EN From the jury minutes: The project is a convincing, sensitive response to the site and the remit. The monastery, garden and museum fuse to form a finely proportioned whole as presented to the observer.
A low perimeter plinth encloses the garden, creating an extroverted counterpart to the introverted courtyard of the monastery. The green walkon top of the plinth expands the garden into an open platform. With the exception of the two main superstructures, the entire area of the site thus becomes a versatile playground, which can later be seamlessly integrated with a newly designed Dürersaal or accessible monastery courtyard.
The superstructures are cleverly positioned, in the east as a response to the church roof, aligned parallel to the Tinne in order to provide an opening to the south towards the kindergarten and give the museum visibility from the city centre, and in the west as a highlight between the chapel, the church and the steps leading up to the Paterbichl.
On the outside, the museum invites the citizens of Klausen to visit Frag; the wall along the Tinne stream, previously a barrier within the city, no longer exists. Communication with the kindergarten is also facilitated through direct access and the possible use of the playground on the roof or a garden which the children can look after/use there.
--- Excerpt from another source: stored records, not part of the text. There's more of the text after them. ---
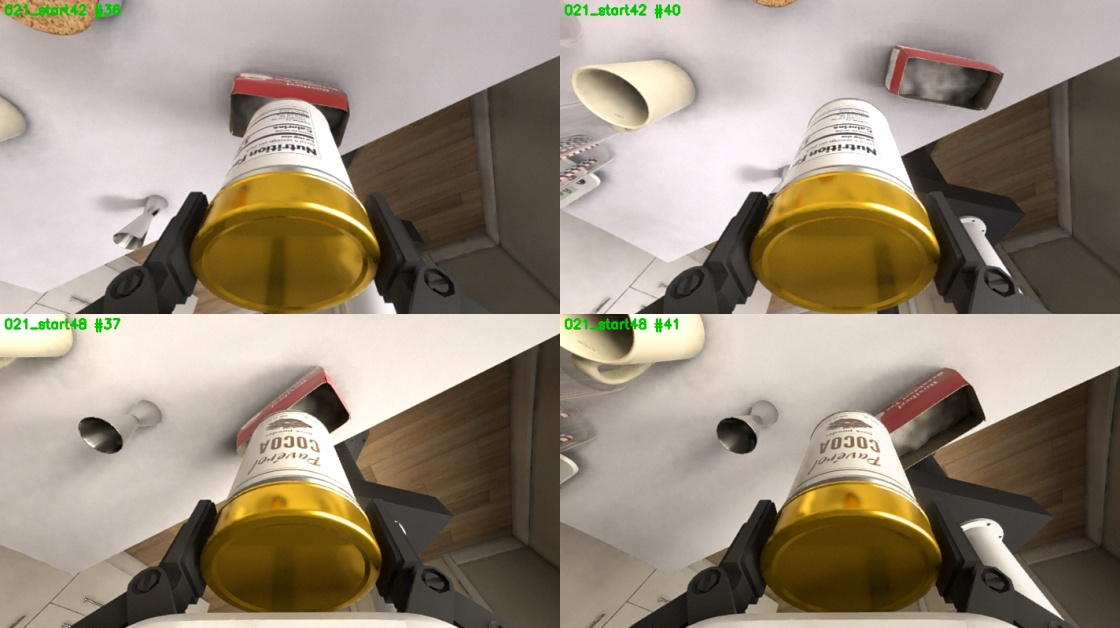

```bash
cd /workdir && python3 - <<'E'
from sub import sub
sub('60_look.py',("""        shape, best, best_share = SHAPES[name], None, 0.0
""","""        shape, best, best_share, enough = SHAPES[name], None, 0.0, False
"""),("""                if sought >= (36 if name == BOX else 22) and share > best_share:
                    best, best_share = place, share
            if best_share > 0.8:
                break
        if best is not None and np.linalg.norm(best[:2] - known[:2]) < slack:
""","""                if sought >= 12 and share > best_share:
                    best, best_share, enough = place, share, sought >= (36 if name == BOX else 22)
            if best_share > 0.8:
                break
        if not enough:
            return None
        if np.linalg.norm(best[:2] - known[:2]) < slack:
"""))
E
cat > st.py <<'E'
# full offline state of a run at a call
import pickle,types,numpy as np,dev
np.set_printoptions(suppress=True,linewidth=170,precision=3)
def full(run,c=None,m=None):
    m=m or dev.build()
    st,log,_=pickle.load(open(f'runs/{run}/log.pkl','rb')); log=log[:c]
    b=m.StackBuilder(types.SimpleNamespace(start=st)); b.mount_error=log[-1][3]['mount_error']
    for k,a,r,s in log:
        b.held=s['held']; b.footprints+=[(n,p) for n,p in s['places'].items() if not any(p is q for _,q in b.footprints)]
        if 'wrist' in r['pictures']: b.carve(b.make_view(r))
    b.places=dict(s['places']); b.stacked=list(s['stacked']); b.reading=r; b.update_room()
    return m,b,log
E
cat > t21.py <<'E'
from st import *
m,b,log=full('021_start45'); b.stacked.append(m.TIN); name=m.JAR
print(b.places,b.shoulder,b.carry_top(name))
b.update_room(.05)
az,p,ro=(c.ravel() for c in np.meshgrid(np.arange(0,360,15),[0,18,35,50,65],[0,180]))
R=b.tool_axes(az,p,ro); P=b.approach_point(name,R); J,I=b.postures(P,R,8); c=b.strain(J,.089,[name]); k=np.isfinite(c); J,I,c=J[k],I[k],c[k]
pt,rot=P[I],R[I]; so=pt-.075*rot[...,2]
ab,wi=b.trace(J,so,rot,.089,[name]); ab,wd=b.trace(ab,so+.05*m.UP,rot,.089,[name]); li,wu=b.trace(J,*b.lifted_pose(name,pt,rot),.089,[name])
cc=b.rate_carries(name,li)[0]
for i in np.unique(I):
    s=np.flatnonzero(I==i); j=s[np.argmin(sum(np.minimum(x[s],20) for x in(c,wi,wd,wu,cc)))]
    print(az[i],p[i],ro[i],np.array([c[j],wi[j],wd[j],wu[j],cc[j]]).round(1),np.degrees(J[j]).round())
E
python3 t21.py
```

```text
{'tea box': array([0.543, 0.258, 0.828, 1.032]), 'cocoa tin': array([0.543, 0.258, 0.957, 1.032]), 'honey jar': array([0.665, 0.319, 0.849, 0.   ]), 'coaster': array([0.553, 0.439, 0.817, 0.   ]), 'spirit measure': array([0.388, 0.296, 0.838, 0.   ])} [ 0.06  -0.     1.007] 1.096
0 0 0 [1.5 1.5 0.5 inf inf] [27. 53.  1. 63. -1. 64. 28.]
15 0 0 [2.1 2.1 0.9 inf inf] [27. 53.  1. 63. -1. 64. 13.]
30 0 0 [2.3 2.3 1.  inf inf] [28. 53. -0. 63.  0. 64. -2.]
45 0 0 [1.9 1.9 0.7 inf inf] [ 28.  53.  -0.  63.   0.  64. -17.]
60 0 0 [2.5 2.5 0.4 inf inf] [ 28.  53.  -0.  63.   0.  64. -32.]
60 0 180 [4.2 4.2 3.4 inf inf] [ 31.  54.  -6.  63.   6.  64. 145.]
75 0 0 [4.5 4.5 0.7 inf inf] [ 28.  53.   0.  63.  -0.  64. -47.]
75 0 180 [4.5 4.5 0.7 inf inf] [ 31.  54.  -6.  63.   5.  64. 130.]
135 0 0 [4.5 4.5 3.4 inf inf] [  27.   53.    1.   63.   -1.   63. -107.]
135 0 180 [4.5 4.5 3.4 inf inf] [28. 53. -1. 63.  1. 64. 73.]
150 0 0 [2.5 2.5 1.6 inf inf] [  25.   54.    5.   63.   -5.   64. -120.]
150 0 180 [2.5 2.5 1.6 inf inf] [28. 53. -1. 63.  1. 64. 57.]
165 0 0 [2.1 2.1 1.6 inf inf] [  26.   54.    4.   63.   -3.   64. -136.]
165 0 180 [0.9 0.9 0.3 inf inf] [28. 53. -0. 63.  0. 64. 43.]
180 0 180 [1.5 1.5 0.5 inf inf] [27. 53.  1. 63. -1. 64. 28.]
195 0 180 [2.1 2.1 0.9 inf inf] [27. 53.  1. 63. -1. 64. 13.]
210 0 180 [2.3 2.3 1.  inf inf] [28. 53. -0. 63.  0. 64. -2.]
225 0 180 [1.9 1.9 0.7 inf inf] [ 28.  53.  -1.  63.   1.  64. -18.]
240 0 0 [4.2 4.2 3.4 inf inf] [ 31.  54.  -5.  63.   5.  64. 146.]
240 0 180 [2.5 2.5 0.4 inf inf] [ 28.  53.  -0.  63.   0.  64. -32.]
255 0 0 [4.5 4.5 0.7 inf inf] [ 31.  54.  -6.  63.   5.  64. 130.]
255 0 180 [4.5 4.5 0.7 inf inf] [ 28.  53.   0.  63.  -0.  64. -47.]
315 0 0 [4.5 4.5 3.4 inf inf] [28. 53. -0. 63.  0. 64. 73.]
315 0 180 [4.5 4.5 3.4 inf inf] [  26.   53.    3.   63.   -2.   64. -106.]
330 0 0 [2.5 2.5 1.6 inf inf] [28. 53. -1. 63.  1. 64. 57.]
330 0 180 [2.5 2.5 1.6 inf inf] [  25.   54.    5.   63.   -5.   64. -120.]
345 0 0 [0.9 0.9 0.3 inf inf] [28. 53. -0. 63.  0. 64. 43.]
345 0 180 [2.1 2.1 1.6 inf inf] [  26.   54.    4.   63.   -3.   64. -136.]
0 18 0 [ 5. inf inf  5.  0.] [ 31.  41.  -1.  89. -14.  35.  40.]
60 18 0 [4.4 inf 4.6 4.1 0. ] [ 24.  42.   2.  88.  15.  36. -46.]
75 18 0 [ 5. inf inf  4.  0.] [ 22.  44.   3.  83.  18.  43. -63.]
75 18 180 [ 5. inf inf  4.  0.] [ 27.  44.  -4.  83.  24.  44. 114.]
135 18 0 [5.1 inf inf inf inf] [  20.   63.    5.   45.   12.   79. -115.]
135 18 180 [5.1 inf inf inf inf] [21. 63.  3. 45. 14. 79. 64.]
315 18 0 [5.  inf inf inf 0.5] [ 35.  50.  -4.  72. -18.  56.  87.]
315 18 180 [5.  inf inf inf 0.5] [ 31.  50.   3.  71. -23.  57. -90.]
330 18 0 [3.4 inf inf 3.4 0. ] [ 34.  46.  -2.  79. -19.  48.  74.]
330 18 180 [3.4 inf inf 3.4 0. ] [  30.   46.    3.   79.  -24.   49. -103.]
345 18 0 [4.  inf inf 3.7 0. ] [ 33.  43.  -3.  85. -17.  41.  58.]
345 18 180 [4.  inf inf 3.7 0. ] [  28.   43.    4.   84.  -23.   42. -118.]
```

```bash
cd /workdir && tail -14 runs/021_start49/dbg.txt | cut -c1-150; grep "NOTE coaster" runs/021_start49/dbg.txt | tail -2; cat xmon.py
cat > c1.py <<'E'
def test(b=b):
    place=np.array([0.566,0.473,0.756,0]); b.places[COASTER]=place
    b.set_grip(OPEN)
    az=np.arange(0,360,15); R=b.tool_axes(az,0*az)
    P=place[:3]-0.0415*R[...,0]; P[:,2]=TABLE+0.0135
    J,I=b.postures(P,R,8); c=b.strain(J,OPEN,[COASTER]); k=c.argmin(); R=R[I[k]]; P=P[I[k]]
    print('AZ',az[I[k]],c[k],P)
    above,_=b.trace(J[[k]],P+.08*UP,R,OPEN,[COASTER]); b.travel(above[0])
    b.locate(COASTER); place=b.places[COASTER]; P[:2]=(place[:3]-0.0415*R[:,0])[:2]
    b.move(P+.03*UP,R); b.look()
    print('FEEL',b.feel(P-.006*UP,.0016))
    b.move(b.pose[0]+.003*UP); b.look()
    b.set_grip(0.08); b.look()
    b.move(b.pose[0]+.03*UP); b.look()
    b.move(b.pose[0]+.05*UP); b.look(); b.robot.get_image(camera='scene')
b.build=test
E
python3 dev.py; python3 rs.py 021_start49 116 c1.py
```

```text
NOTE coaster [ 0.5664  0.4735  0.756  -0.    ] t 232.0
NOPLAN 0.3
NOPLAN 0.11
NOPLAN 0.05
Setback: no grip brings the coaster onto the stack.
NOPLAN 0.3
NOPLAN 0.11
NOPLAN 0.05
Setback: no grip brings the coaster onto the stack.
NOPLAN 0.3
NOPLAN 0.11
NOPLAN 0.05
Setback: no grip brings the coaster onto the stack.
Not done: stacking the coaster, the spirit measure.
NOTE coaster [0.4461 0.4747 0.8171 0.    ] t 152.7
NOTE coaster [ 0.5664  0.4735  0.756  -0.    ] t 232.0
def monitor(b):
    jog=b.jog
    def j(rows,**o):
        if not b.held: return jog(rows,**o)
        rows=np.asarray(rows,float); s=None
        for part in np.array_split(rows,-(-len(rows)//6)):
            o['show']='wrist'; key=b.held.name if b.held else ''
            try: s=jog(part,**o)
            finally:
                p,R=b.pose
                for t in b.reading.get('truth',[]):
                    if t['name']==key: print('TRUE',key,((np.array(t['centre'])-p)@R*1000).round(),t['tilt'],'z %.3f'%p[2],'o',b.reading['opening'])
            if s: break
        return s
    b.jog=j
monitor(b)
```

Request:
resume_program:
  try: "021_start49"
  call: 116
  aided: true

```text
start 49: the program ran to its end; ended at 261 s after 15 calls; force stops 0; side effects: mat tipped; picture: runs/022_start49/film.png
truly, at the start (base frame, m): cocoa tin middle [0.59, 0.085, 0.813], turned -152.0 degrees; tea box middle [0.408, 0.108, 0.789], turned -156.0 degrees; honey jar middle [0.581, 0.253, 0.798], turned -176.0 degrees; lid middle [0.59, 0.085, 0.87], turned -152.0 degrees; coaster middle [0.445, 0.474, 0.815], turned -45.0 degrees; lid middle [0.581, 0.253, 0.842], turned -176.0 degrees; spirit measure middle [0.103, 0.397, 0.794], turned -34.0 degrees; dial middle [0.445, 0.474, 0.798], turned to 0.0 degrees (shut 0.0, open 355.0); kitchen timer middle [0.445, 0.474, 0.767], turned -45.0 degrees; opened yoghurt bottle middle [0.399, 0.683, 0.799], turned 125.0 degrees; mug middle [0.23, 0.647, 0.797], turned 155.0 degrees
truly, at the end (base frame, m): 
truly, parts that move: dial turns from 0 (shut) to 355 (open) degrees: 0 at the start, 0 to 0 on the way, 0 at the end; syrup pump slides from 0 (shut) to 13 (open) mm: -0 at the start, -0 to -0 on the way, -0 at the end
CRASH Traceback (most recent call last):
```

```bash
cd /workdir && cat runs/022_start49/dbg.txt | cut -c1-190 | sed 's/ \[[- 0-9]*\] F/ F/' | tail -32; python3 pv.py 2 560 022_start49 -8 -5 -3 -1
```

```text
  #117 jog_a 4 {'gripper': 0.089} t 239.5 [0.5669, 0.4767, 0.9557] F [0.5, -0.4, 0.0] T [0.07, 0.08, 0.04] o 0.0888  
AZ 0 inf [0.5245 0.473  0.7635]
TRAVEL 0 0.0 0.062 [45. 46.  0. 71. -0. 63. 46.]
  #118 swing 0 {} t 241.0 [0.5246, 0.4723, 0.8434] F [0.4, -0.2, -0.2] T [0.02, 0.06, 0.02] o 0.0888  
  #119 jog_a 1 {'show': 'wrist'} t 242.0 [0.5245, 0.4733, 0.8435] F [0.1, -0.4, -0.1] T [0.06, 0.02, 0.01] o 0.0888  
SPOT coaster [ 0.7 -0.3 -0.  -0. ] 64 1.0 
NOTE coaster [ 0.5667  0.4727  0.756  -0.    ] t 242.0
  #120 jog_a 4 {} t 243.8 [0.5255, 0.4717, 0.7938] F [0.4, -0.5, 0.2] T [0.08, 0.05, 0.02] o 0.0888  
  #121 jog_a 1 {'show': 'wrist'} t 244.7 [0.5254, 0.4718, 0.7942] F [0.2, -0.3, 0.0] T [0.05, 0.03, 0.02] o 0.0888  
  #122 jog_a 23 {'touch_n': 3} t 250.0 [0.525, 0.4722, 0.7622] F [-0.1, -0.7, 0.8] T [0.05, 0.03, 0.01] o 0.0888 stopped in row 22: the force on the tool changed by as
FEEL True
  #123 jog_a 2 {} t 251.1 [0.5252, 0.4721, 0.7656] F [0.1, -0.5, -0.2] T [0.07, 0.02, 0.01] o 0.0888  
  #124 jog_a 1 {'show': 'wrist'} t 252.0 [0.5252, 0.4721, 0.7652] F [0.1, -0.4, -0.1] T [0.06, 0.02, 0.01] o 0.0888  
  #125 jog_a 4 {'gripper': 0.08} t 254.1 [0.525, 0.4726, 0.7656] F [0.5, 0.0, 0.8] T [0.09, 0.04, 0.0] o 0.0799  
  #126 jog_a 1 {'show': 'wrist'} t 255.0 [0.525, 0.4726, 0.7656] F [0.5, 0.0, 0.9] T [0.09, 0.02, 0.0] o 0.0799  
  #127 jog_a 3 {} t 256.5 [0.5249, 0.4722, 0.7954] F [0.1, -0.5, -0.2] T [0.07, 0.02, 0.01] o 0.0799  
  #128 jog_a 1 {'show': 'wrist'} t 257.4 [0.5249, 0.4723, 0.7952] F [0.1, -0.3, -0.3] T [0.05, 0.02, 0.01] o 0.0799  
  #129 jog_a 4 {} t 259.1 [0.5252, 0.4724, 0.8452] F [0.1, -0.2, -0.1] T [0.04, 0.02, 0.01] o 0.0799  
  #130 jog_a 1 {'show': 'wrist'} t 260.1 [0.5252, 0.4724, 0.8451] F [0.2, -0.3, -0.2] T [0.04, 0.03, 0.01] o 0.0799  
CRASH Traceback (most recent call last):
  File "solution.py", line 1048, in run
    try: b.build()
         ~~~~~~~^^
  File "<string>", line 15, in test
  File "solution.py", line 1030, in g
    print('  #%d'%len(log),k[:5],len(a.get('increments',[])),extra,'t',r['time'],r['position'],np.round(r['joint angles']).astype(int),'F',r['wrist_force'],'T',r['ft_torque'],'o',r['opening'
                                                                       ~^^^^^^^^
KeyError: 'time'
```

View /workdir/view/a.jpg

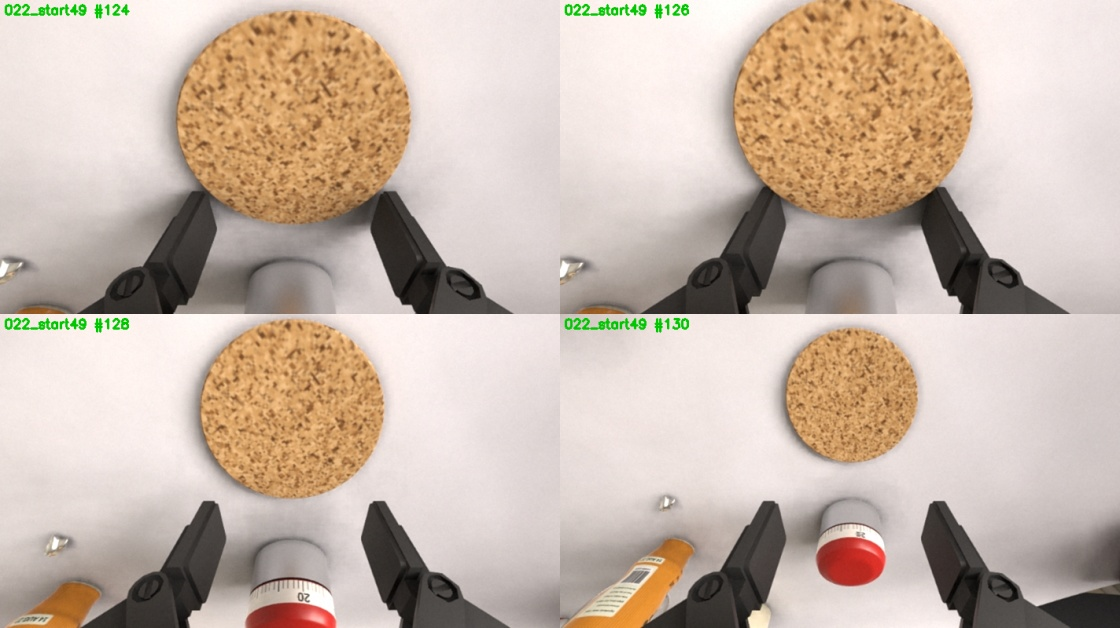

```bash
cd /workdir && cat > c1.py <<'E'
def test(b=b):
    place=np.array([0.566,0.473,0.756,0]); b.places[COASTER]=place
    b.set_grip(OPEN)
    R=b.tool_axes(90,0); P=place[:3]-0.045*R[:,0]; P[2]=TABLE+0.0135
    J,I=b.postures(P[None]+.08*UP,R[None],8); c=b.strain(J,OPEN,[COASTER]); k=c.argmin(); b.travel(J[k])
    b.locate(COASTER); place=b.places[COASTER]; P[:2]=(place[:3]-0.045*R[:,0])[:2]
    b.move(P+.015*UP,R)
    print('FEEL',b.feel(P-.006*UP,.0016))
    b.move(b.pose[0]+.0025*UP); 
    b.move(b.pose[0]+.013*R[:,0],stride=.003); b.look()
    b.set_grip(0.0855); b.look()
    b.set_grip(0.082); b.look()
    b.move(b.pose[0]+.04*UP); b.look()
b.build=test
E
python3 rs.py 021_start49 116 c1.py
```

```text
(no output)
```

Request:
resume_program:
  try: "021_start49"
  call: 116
Inside, an impressive space opens up over several levels. The almost 15 m high entrance area with the spiral staircase sculpture makes visitors curious. Accessible from both the garden and the Tinne, this space links the city and the site, activity and contemplation, play and recreation, memory and experimentation.
The variations in room height in the creative zone allow for multiple uses, while the view from the garden encourages visitors to join in. The special exhibition room and duck house are offset and can therefore also be used separately.
The façade of the superstructures is an unpretentious play on the existing buildings. It combines tradition, reminiscence and innovation, and boasts an ecological highlight in the form of solar cells. The fact that the building practically sits on the terrain instead of being buried deep into the ground is also considered an ecological advantage.
Here, TINNE young museum klausen enters into a symbiosis with the Capuchin monastery, appears composed and at the same time open, stimulating without being obtrusive, and is a great asset to the City of Artists Klausen.